データの透明性も強化されており、営業利益がNULLの場合はAPIレスポンスでその理由を明記します。名寄せロジックや財務健全性スコアの算出方法も全てドキュメントで公開しています。セキュリティ面では外部を含む2段階レビューを実施し、計16件の問題点を検出して11件を修正しました。
今後の開発予定(4〜5月に向けた項目)
- 適時開示(TDnet)速報対応:決算短信の自動取得と速報表示、AIによる決算要約の準備。
- 配当・株式分割調整済みデータの提供:EDINET報告値は分割未調整のため、調整済みDPS・EPSを提供。
- 時系列データの拡張:現在のFY2020〜FY2025(最大6年)から大幅に収録期間を拡充予定。
- Anthropic MCPディレクトリ掲載申請:Claude公式MCP一覧への掲載を目指す。
- APIダッシュボードパッケージ配布:業界分析テンプレートをGitHubで公開し、APIキー取得後すぐに分析開始可能な環境を提供。
進捗はX(@edinetdb)で随時発信するとしています。
サービス要約と会社・問い合わせ情報
以下に本記事で紹介した主要事項を表形式で整理します。

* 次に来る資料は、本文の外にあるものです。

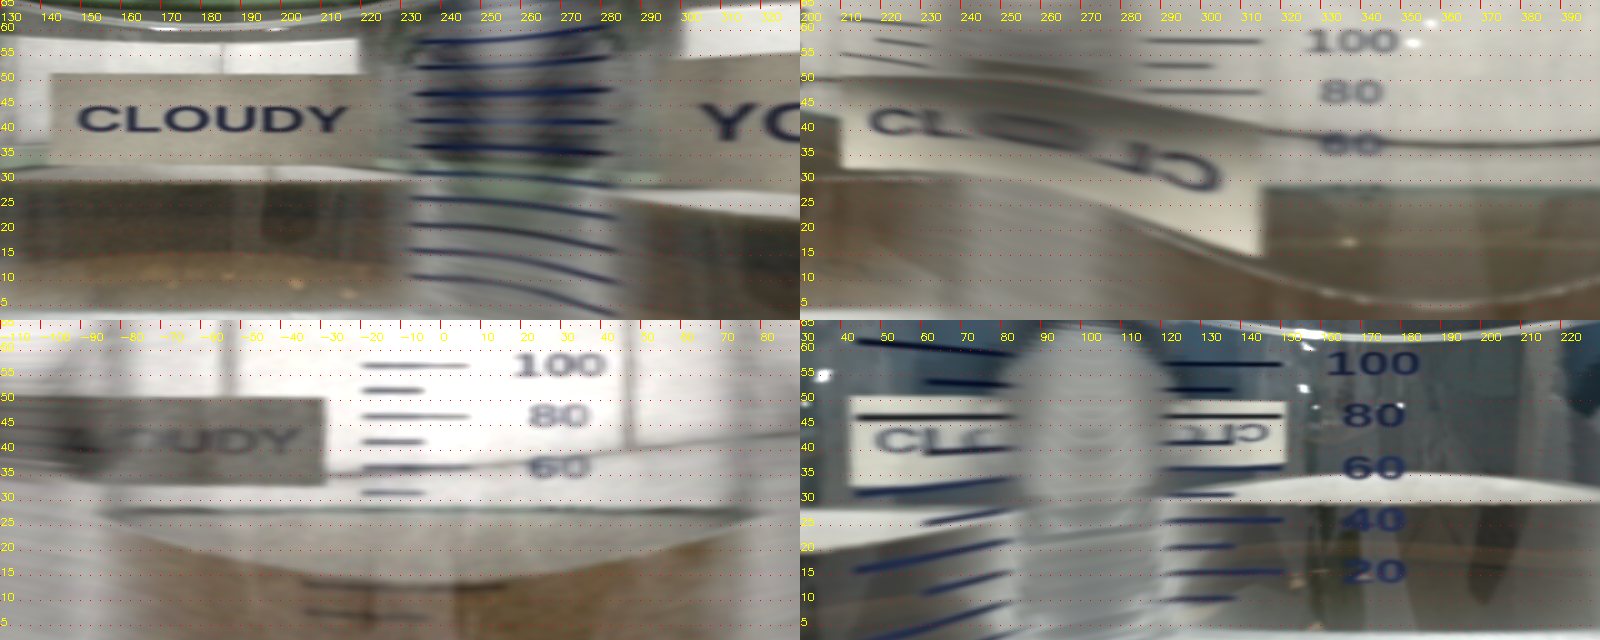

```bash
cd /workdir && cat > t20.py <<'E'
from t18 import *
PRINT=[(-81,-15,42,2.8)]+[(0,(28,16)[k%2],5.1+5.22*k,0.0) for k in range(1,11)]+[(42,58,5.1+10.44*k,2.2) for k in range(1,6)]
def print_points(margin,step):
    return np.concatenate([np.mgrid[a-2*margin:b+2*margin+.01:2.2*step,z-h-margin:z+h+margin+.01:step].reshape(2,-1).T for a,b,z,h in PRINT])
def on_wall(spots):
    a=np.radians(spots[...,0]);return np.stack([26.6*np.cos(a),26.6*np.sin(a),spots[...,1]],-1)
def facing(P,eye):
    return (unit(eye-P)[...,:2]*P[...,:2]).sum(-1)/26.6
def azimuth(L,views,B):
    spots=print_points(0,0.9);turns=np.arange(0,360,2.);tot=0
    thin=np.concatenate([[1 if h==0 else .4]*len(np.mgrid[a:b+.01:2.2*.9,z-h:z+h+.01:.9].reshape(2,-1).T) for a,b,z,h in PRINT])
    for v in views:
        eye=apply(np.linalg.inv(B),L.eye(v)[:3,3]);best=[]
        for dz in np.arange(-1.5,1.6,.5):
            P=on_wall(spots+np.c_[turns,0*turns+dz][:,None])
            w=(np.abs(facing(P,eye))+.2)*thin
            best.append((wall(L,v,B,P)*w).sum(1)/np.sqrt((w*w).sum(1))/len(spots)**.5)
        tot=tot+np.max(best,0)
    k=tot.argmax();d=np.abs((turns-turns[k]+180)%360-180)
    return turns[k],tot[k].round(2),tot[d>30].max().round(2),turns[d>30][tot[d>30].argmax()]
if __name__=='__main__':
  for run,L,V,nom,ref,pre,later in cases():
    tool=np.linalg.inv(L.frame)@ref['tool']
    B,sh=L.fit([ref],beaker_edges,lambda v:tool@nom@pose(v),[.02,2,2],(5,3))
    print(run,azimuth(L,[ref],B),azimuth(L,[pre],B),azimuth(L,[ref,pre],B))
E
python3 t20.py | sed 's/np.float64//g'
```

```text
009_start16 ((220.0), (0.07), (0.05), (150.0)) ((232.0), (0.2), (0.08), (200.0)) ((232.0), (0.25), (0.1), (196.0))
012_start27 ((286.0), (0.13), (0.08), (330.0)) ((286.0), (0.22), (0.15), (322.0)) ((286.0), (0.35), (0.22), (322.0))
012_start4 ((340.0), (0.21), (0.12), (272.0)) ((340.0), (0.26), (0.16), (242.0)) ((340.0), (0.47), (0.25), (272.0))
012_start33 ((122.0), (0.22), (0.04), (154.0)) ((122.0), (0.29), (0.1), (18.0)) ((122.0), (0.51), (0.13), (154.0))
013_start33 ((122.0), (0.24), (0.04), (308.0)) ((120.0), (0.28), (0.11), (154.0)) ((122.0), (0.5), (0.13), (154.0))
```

内容には提供データ、料金、対応企業数、β特典、接続仕様、そして会社・問い合わせ先の情報が含まれます。
| 項目 | 内容 |
|---|---|
| サービス名 | EDINET DB |
| 公開日 | β公開:2026年2月17日 / 正式リリース発表:2026年3月1日 |
| 対応企業数 | 全上場内国法人 3,846社 |
| 提供データ | 企業基本情報、時系列財務データ(69項目・最大6年)、財務健全性スコア(0〜100)、業種別ランキング(18指標)、有報テキスト全文、AI生成サマリー |
| 接続方式 | REST API v1(11エンドポイント) + リモートMCPサーバー(Claude.ai、ChatGPT、Cursor、Windsurf等対応) |
| 料金プラン | Free ¥0(100回/日)、Pro ¥4,980(1,000回/日)、Business ¥29,800(10,000回/日)、Enterprise 個別見積 |
| β特典 | 2/17〜3/7にAPIキー取得したユーザーは有料プランが永久半額(Pro ¥2,490、Business ¥14,900) |
| 商用利用 | 全プランで商用利用可(丸ごとの再配布・再API化は禁止)、公開サービスはデータ出典表示義務 |
| 主要改善点(β中) | 財務項目 24→69、営業利益カバレッジ 83%→97%、有報テキスト全文提供、AI所見全件400字以上で統一、67回のコード更新 |
| セキュリティ | 外部含む2段階レビューで16件検出、11件修正 |
| データソース | 金融庁 EDINET(有価証券報告書) |
| 会社名 | カボシア株式会社(代表:小池 陸 / 所在地:東京都港区芝浦1丁目9-7) |
| URL・問い合わせ | サービスURL: https://edinetdb.jp / メール: edinetdb@cabocia.jp / X: @edinetdb |
本稿はカボシア株式会社のプレスリリース情報に基づき、β公開から正式リリースにかけての実績、技術的な狙い、提供データ・料金・接続仕様、β期間中の改善点、今後の開発予定、会社情報および問い合わせ先を網羅的に整理して伝えた。